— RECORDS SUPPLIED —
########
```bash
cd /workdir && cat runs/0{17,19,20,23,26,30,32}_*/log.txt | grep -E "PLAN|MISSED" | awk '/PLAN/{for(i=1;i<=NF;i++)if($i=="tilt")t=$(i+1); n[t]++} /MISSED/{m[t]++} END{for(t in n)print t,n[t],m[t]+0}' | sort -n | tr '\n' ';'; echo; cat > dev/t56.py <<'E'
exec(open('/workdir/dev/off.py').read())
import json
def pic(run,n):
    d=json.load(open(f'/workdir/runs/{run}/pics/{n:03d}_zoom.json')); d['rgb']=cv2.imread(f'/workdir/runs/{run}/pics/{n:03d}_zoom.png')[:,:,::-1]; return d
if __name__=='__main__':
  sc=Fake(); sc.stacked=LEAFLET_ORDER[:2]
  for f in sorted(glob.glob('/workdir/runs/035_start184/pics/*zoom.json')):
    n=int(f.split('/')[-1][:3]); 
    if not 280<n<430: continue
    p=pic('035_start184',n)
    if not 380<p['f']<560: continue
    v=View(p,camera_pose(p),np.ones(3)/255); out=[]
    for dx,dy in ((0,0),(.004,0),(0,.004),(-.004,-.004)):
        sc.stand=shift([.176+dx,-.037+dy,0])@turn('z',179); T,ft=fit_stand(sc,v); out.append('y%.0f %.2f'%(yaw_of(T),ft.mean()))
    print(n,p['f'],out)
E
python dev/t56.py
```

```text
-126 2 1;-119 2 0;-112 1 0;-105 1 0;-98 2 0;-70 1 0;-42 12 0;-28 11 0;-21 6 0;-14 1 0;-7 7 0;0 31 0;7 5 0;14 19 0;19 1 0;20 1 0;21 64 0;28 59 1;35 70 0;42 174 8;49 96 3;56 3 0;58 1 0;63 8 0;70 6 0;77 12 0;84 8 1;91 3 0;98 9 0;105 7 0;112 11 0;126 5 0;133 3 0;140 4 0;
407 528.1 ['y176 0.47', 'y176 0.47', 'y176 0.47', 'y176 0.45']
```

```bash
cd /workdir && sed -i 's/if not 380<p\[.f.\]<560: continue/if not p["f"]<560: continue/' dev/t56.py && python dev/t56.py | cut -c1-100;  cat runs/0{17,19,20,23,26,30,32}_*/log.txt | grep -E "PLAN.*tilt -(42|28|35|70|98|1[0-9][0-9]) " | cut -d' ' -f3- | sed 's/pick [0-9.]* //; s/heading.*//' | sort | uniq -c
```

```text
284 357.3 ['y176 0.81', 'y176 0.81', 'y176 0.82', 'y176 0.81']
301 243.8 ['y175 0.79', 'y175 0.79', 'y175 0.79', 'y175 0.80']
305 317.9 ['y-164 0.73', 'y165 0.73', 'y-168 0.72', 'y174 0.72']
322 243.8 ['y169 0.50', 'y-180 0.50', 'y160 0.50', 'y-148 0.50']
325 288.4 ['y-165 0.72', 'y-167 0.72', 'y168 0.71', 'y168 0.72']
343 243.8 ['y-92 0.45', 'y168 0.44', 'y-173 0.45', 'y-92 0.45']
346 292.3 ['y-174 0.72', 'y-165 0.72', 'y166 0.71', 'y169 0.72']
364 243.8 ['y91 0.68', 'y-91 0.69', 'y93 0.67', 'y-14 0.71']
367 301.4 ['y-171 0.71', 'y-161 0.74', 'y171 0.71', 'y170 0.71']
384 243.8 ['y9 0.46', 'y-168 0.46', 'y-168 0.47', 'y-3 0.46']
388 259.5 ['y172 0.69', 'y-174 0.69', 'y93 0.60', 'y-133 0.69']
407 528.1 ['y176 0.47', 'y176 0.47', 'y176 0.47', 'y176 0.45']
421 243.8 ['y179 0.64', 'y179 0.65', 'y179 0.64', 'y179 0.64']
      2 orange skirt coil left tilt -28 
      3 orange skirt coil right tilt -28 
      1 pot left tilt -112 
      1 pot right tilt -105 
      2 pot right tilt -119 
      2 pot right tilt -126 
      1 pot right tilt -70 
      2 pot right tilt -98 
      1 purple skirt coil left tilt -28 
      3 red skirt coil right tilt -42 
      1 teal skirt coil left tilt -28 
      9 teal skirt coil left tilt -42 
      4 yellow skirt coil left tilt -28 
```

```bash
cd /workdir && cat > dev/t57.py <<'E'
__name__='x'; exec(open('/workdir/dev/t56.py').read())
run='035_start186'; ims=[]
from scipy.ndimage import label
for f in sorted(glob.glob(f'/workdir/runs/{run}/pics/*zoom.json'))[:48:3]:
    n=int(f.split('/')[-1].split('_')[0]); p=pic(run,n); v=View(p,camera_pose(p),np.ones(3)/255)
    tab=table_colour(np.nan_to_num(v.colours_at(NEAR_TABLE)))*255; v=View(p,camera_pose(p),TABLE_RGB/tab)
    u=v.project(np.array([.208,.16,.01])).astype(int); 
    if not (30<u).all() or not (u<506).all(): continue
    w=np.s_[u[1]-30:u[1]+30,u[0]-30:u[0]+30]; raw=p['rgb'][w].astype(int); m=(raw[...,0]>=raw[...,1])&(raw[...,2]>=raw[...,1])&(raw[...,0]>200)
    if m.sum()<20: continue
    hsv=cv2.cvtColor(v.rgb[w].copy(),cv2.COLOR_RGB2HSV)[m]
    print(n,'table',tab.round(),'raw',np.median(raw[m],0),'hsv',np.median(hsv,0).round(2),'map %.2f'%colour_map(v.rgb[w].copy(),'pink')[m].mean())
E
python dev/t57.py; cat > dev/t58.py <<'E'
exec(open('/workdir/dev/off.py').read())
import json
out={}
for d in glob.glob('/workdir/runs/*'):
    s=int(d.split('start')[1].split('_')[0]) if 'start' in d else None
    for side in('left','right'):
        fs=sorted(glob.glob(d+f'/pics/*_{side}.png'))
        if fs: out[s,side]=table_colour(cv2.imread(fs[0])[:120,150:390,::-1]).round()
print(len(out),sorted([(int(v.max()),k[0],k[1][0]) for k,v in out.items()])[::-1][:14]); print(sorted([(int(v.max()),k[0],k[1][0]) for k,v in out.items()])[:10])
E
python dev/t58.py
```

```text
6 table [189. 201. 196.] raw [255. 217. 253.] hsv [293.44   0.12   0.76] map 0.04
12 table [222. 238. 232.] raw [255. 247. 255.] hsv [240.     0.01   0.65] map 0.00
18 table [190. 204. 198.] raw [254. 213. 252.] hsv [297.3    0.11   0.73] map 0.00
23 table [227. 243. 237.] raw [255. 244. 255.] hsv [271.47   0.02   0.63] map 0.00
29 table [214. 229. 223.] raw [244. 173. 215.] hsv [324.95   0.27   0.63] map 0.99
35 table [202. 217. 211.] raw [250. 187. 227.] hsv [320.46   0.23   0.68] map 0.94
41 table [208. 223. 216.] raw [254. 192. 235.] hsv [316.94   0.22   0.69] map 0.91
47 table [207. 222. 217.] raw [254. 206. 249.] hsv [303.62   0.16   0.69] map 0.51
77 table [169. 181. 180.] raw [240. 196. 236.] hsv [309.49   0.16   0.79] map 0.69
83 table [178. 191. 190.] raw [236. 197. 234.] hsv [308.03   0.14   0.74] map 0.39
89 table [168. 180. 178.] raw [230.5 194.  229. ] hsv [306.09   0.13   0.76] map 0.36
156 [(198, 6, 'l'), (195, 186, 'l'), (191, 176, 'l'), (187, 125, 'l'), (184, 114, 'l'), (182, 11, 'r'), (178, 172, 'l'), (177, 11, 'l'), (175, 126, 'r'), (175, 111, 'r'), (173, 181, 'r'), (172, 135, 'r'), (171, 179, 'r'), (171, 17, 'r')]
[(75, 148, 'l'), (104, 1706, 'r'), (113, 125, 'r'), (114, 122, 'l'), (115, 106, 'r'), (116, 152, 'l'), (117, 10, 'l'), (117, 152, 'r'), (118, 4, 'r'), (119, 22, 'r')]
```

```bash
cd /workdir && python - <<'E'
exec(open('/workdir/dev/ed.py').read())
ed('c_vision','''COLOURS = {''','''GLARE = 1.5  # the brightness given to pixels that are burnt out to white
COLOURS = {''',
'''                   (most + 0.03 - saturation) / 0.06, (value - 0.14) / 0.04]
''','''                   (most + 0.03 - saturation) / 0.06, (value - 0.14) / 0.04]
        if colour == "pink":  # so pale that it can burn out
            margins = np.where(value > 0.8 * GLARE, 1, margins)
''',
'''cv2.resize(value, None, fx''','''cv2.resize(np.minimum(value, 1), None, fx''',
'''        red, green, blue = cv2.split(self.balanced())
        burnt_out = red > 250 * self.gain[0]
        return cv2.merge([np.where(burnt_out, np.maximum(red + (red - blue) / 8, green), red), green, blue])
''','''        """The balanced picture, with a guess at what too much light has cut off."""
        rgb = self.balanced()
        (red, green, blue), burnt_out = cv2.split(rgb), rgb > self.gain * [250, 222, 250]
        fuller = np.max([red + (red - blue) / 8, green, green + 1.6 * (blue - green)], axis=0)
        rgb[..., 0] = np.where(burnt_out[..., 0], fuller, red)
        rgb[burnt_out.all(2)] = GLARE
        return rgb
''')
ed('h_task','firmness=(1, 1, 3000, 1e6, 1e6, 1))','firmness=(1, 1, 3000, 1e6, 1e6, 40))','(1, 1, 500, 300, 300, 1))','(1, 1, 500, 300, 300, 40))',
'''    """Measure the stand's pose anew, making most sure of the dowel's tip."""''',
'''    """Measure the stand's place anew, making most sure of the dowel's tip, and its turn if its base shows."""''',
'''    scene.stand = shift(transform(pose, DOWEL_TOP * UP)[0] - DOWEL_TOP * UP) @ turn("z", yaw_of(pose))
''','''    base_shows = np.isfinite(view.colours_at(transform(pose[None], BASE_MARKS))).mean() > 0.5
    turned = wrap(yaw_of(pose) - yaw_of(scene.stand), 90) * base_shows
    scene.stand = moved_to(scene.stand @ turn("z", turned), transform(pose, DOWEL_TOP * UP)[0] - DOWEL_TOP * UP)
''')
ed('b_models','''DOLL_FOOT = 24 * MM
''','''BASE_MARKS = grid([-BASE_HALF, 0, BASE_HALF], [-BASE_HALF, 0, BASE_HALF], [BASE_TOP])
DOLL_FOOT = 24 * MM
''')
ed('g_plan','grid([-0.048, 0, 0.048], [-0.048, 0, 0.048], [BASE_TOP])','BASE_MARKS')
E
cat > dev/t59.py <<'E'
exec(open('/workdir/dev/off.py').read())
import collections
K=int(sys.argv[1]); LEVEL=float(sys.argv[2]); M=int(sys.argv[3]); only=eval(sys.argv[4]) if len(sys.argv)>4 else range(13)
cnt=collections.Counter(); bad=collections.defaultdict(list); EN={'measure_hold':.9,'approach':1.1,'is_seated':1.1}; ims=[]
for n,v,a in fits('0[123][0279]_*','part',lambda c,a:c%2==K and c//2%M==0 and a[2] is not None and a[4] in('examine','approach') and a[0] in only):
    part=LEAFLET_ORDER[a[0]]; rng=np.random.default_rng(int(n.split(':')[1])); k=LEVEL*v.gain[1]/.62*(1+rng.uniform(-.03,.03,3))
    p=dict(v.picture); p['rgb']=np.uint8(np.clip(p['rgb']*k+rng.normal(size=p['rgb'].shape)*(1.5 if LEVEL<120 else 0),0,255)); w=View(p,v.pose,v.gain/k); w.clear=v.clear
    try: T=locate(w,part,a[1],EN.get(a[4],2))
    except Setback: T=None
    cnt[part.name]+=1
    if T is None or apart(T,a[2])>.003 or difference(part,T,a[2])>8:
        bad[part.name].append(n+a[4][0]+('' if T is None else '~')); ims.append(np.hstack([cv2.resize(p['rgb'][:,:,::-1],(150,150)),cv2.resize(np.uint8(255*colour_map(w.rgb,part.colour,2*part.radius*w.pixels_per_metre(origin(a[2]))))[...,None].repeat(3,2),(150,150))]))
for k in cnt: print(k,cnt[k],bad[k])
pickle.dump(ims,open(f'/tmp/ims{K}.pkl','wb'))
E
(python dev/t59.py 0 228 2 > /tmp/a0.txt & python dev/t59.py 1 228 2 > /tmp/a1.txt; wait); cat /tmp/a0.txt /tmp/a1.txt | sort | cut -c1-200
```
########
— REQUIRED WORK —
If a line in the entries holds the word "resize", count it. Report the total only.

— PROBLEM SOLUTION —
2